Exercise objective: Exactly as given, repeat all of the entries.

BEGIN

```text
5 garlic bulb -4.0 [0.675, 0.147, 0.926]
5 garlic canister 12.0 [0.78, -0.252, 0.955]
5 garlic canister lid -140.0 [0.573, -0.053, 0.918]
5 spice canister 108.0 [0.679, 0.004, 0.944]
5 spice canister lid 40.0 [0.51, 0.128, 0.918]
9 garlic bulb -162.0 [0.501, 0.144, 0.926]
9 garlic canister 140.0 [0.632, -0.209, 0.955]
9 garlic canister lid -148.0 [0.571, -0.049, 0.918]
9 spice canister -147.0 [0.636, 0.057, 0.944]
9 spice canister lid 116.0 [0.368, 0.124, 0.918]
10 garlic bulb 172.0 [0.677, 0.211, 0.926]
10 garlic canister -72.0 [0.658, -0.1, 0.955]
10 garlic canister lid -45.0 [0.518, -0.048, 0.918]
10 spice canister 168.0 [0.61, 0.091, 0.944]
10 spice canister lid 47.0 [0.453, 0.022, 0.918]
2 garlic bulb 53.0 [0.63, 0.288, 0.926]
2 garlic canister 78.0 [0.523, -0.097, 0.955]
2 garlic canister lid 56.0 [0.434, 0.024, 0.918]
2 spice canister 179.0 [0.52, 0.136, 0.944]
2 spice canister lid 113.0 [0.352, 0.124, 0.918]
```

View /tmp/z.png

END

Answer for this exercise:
```text
5 garlic bulb -4.0 [0.675, 0.147, 0.926]
5 garlic canister 12.0 [0.78, -0.252, 0.955]
5 garlic canister lid -140.0 [0.573, -0.053, 0.918]
5 spice canister 108.0 [0.679, 0.004, 0.944]
5 spice canister lid 40.0 [0.51, 0.128, 0.918]
9 garlic bulb -162.0 [0.501, 0.144, 0.926]
9 garlic canister 140.0 [0.632, -0.209, 0.955]
9 garlic canister lid -148.0 [0.571, -0.049, 0.918]
9 spice canister -147.0 [0.636, 0.057, 0.944]
9 spice canister lid 116.0 [0.368, 0.124, 0.918]
10 garlic bulb 172.0 [0.677, 0.211, 0.926]
10 garlic canister -72.0 [0.658, -0.1, 0.955]
10 garlic canister lid -45.0 [0.518, -0.048, 0.918]
10 spice canister 168.0 [0.61, 0.091, 0.944]
10 spice canister lid 47.0 [0.453, 0.022, 0.918]
2 garlic bulb 53.0 [0.63, 0.288, 0.926]
2 garlic canister 78.0 [0.523, -0.097, 0.955]
2 garlic canister lid 56.0 [0.434, 0.024, 0.918]
2 spice canister 179.0 [0.52, 0.136, 0.944]
2 spice canister lid 113.0 [0.352, 0.124, 0.918]
```

View /tmp/z.png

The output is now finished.